Il buongiorno si vede dal mattino! Da un’accurata selezione in vigna dei migliori grappoli fino alla maturazione di sette mesi sulle fecce fini in cemento, ho degustato due esempi dal carattere schietto, pulito ed identitario. Mentre per il Cleto (omaggio a Papà Anacleto) le uve di Grechetto raccolte a mano vengono dolcemente pressate, per il Lavente (da suolo vulcanico) le uve di Malvasia Puntinata sono sottoposte a macerazione pre-fermentativa prima della pressatura soffice.

Cleto 2019 colpisce per profumi di pesca gialla e agrumi e, se lo sai attendere con calma, ti avvolge per soffuse essenze di fiori di campo. Il sorso è energia e sapidità all’unisono, con quella freschezza che si protrae fino all’ultima goccia.

Lavente 2020 non ha la classica aromaticità prorompente della Malvasia Puntinata, ma un delicato sentore al naso di mela gialla ed erbette aromatiche. Piacevolissima la beva così intensa e persistente dove sapidità e mineralità la fanno da padrone. Ogni annata del Lavente è una vera sorpresa.

Gianmarco Iachetti – Colle San Lorenzo Igt 2021 – Che meraviglia i vini di Gianmarco. Giovane produttore classe ’92 dopo essersi laureato in Enologia all’Università della Tuscia ed aver frequentato a Bordeaux l’Institut des Sciences De la Vigne et Vin (in sigla ISVV), ritorna alle origini recuperando l’azienda appartenuta ai nonni dal lontano 1953. Prima vendemmia targata 2016. Sei gli ettari vitati, dislocati nell’Agro Pontino a Doganella di Ninfa (LT), alle pendici dei Monti Lepini, culla di due autoctoni come il Nero Buono e il Bellone. Ampia gamma dei prodotti, la maggior parte realizzata da varietà autoctone. Personalmente sono rimasta colpita dal Colle San Lorenzo, blend di uve rosse 75% Merlot e 25% Cesanese.

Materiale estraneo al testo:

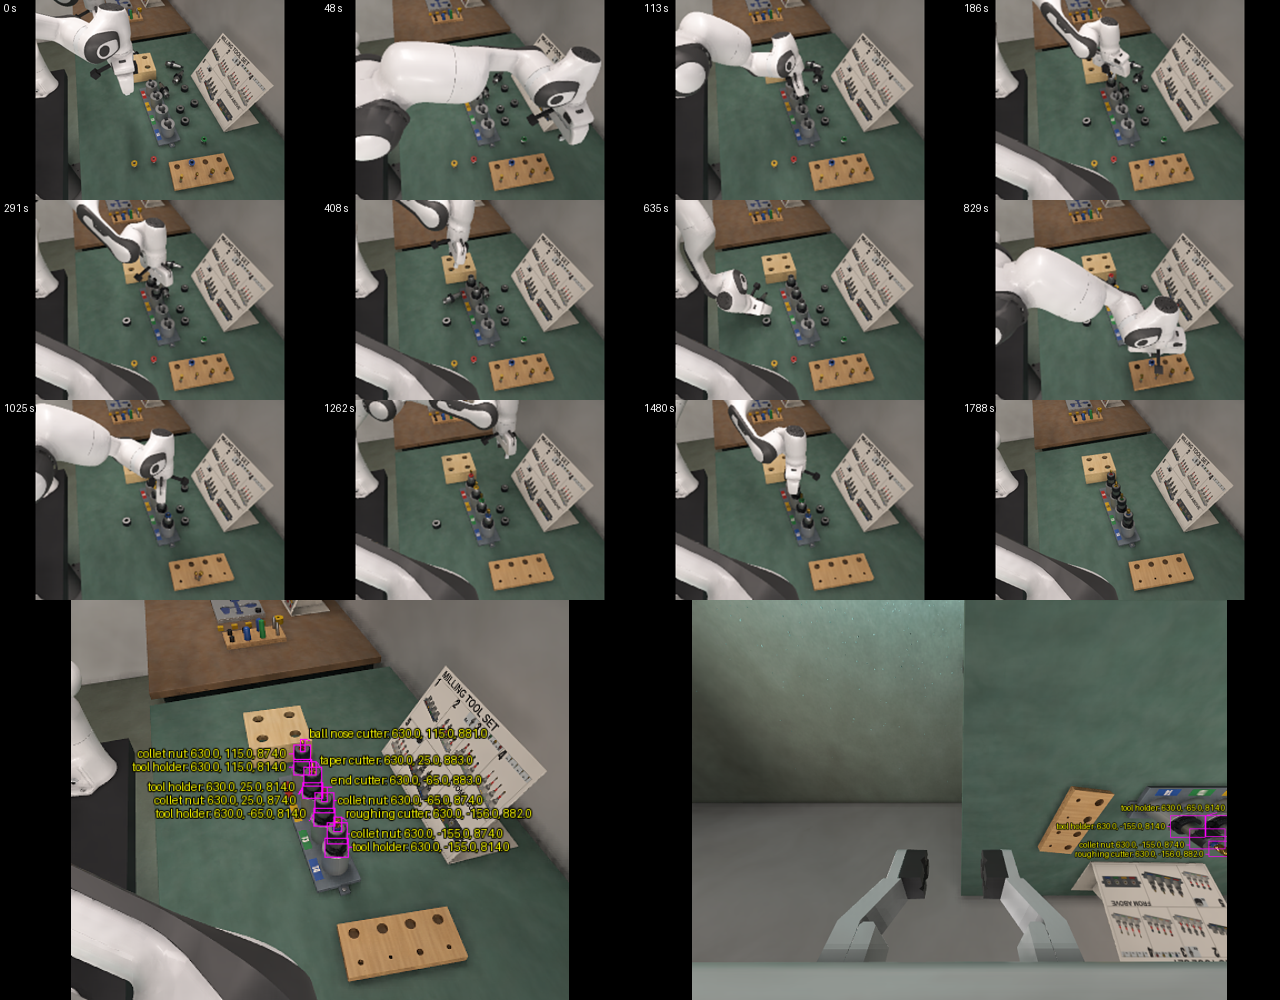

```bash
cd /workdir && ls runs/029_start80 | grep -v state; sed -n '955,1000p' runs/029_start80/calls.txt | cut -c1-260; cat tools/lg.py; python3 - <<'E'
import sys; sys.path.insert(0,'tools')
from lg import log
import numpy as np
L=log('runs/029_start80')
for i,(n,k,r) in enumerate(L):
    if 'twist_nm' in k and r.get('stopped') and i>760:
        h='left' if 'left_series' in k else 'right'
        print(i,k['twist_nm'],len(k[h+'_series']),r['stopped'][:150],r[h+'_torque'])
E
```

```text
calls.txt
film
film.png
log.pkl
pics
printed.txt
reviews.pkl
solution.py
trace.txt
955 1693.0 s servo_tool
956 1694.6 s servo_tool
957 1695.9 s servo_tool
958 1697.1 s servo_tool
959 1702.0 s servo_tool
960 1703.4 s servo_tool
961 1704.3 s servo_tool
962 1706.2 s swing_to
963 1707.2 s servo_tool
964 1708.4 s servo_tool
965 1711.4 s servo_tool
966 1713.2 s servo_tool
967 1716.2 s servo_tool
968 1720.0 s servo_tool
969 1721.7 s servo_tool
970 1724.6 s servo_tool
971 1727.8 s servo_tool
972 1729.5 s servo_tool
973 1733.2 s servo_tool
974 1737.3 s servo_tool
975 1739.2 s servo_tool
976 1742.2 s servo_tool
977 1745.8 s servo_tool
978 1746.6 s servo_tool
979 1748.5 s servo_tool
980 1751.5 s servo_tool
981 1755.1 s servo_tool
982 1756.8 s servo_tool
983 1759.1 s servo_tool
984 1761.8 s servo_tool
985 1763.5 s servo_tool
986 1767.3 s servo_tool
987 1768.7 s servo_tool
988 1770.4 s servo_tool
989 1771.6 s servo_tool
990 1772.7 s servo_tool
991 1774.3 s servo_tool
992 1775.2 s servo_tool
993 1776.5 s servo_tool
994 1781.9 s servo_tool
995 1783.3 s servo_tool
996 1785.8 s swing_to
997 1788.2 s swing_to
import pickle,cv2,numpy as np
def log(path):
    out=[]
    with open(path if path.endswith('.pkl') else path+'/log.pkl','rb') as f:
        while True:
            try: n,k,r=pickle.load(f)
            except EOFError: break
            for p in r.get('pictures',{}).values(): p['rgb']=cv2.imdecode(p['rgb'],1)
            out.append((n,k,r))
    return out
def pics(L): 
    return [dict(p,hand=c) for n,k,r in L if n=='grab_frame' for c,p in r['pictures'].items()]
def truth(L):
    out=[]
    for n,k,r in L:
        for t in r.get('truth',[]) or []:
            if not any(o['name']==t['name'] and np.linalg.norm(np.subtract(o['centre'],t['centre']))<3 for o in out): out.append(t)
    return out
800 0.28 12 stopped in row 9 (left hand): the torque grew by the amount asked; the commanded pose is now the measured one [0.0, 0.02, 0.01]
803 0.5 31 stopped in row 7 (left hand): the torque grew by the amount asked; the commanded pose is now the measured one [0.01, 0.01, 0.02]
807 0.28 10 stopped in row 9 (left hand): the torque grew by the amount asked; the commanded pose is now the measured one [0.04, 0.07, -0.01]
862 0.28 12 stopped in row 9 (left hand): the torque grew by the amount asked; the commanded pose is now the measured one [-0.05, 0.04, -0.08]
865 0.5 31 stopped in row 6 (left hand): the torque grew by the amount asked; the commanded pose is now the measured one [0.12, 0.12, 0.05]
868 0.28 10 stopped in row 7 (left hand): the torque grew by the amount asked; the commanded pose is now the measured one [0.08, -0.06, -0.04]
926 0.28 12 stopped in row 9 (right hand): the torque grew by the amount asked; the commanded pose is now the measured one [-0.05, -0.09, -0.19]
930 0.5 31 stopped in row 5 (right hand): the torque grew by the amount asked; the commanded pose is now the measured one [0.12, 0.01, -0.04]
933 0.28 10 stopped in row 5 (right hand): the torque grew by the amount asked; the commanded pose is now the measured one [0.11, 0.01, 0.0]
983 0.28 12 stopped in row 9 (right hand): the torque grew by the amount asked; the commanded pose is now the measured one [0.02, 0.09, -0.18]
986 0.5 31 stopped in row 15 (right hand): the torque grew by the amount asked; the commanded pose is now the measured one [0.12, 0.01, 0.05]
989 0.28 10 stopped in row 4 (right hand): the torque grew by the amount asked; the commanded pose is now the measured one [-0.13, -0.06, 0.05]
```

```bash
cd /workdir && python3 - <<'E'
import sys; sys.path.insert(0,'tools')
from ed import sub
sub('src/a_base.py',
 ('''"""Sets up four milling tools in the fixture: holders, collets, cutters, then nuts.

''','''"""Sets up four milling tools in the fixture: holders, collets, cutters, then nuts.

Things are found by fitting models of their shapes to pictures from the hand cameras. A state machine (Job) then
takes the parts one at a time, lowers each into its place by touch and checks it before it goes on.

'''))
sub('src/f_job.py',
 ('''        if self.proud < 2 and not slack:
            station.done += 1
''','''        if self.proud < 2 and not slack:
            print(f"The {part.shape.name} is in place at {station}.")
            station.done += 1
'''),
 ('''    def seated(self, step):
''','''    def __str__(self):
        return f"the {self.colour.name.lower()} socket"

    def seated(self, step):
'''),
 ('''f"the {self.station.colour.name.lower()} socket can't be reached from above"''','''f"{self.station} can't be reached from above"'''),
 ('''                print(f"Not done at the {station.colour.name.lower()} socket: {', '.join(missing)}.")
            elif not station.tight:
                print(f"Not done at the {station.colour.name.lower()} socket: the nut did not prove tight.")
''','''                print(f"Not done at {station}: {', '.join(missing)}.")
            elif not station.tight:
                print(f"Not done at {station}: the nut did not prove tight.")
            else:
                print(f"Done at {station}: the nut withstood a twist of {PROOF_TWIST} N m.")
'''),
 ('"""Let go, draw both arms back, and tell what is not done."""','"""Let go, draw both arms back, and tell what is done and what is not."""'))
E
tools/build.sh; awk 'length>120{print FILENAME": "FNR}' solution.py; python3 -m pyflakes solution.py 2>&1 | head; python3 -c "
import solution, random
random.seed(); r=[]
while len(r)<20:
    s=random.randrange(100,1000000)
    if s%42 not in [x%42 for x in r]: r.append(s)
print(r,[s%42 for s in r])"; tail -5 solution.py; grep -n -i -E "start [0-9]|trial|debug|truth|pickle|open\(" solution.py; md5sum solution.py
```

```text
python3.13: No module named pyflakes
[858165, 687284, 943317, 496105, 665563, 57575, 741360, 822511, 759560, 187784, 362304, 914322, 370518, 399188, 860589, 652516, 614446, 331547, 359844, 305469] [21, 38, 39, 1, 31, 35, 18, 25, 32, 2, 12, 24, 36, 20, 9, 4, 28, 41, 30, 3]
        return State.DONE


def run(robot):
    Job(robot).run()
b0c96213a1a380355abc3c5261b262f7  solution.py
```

Il frutto di prove continue ed esperimenti per arrivare ogni anno ad ottenere risultati diversi e interpretativi. Dall’amore per il territorio è nata anche la collaborazione con l’Associazione Piccoli Vignaioli Pontini per diffondere e valorizzare al meglio i vitigni di questa zona e le loro peculiarità. Colle San Lorenzo 2021 va letteralmente dimenticato per anni in cantina, così intenso e complesso al naso con note croccanti di frutti rossi e un’importante balsamicità ben armonizzata al sottobosco finale. Sorso morbido nonostante la gioventù, si fa bere con estrema facilità portando ad una chiosa di bocca caldamente fruttata.